Dès le premier confinement en mars 2020, les médias mettent en avant une forte mobilité de certaines populations citadines vers des espaces ruraux ou des petites villes, ils décrivent ainsi une nouvelle tendance de migrations résidentielles issue de la pandémie du Covid-19, décrite aussi parfois comme une « ruée vers l’ouest » (Le Monde 08/01/2023). Plusieurs mouvements démographiques concomitants, portés par les retraités, les cadres supérieurs, les télétravailleurs, expliquent notamment un regain de la périurbanisation, l’attrait pour les littoraux ainsi qu’une subtile et nouvelle hiérarchie des territoires fondée sur des atouts paysagers, de cadre de vie et en matière de services. A l’intérieur des territoires les plus attractifs, ce ne sont pas les grandes villes qui croissent le plus - ainsi le Morbihan a gagné 60 000 habitants entre 2008 et 2022 alors que la population de Vannes restait globalement stable et que les communes de la premières couronnées progressaient très fortement, entrainant un renchérissement des prix de l’immobilier globalement (+51% en cinq au niveau de la région Bretagne) et tout particulièrement dans certains secteurs prisés.
Parfois qualifié de manière schématique « d´exode urbain » (en lien avec l’augmentation des prix de l’immobilier notamment des villes petites et moyennes et dans des espaces ruraux et rétrolittoraux), l´intensité des flux migratoires post-confinement interroge un éventuel effet accélérateur de la pandémie sur les trajectoires de ces territoires en matière d’accueil de nouvelles populations (temporaire ou plus pérenne) liés à de nouvelles pratiques résidentielles et récréatives (bi-résidentialisation, télétravail, nomade du numérique, etc.), posant la question du maintien des populations résidentes.
Dans une conjoncture favorable à l’investissement locatif et spéculatif, du fait du développement des plateformes d’hébergement touristique ces phénomènes viennent bouleverser les équilibres territoriaux et économiques (dépendance à la voiture liée à la dispersion, nouvelles saisonnalités, bulles immobilières, etc.).

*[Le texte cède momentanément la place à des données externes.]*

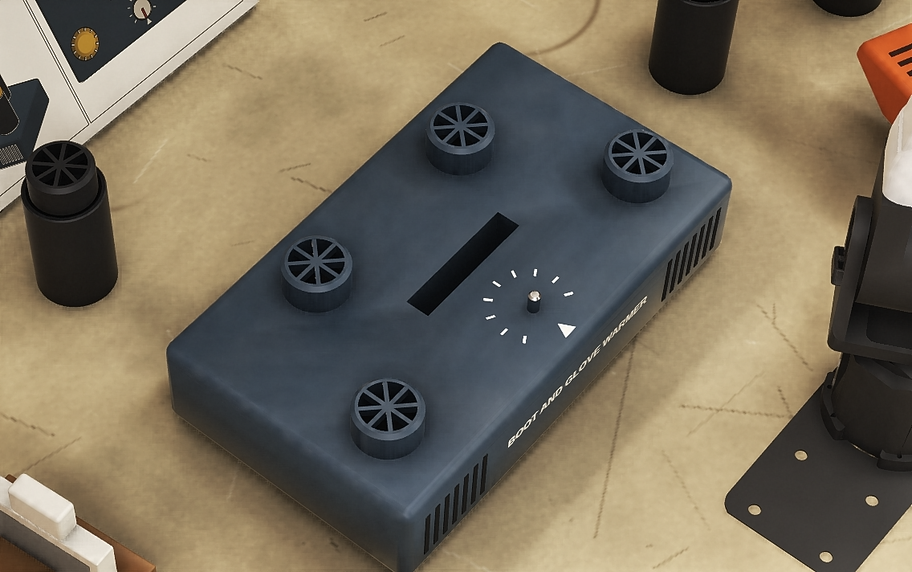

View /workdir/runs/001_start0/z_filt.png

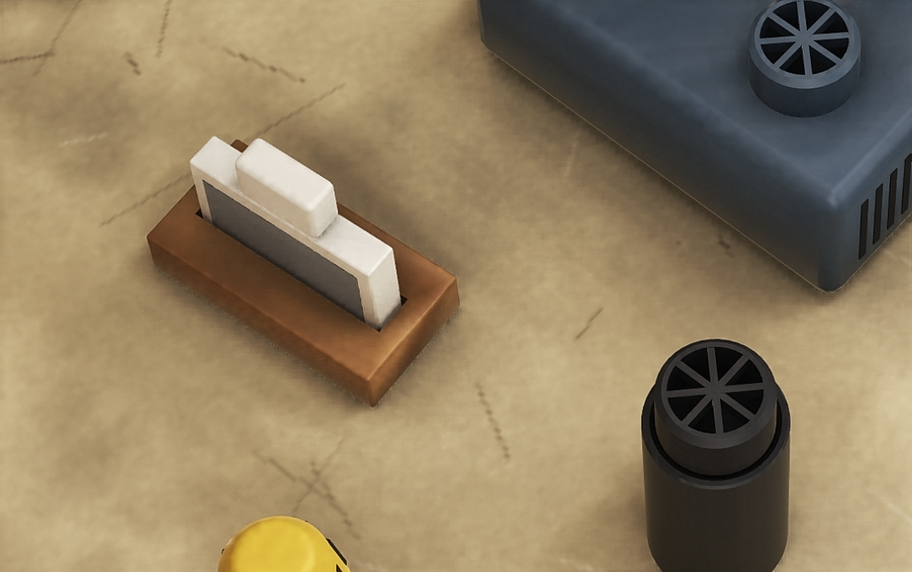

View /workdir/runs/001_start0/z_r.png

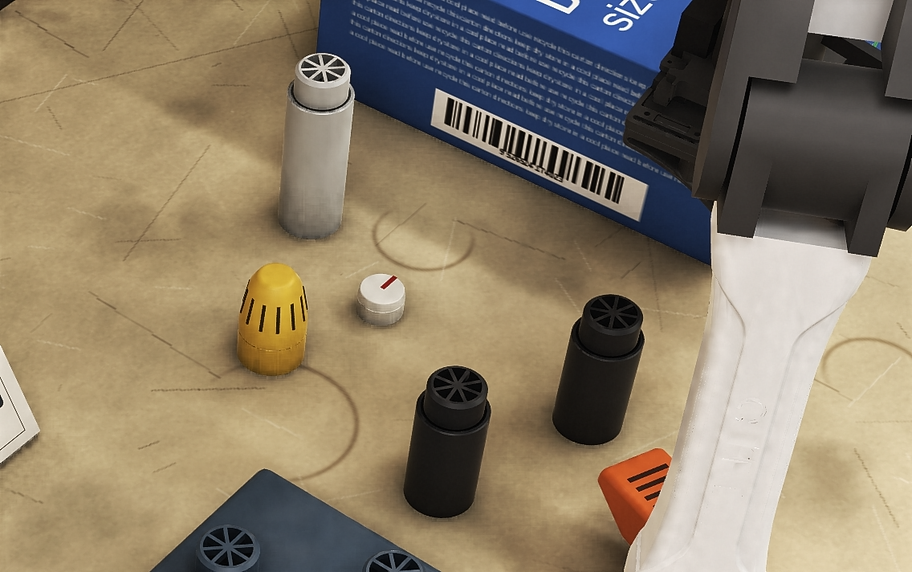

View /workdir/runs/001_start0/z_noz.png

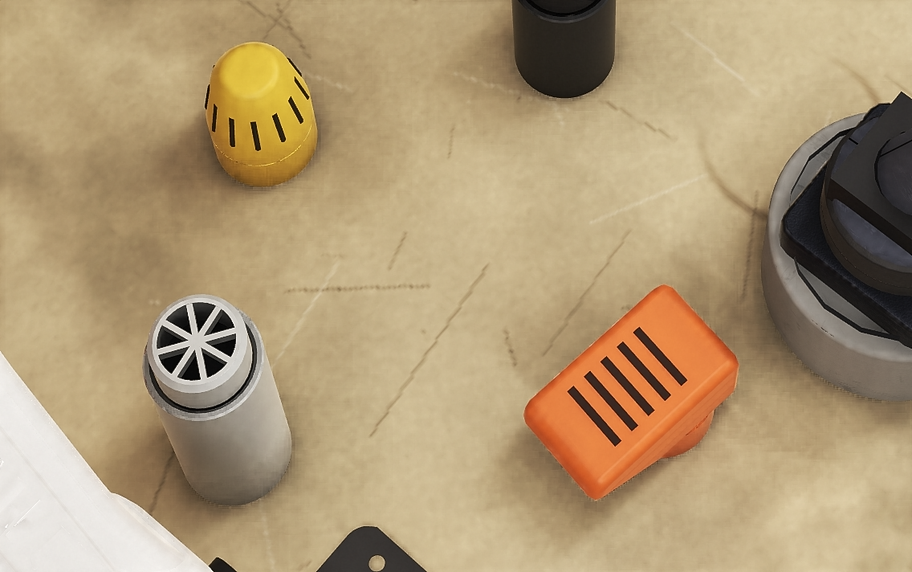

Dans ce sens, le nombre de logements a doublé en Bretagne depuis 50 ans, à la fois pour les résidences principales mais aussi pour les résidences secondaires.
Les travaux scientifiques commencent à se développer sur ces thèmes qui demeurent encore émergents (Aguilera, 2019; Bouquet, 2019; Piganiol 2021;), tant au niveau national qu’à l’échelle plus locale où il reste difficile de quantifier et d’apprécier les transformations liées aux nouvelles pratiques résidentielles et récréatives post-covid. Les résultats de cette recherche doctorale constitueront par conséquent une avancée intéressante de la connaissance sur ce sujet, exploitable par les collectivités locales et leurs partenaires avec qui il est prévu d’échanger et de collaborer tout au long de la recherche.
Mais peu d’éléments aujourd’hui permettent d’avoir une réelle connaissance des profils et des activités de ces néo-résidents, occupants des résidences secondaires ou semi-temporaires. Autre constat important découlant de cette situation, le processus de gentrification sur le littoral breton engendre des difficultés croissantes au sein des communes littorales bretonnes, notamment pour des jeunes primo-accédants non originaires de ces communes, comme pour les saisonniers ou les jeunes actifs par exemple qui peinent à avoir accès à des logements abordables. Or ces communes sont pour certaines d’entre-elles des centre d’emplois importants, soit saisonniers autour du tourisme, soit toute l’année autour d’activités liées à la mer. Ces territoires, notamment littoraux et ou rétrolittoraux au solde migratoire positif et avec des soldes naturels très largement déficitaires sont ainsi soumis à différents processus sur lesquels les acteurs publics ont plus ou moins de prise (notamment la hausse du prix du foncier – enjeu majeur dans le tri social qu’il induit et qui pose la question des outils dont disposent les territoires pour l’empêcher ou le contrôler), mais aussi au calibrage de l’offre en services publics. En somme de nouveaux équilibres territoriaux sont en train de se dessiner entre revitalisation de certains secteurs (villes moyennes, espace ruraux) et saturation d’autres (littoraux, rétrolittoraux). Autant de questions que la thèse entend aborder sous l’angle de l’aménagement du territoire et de l’action publique locale.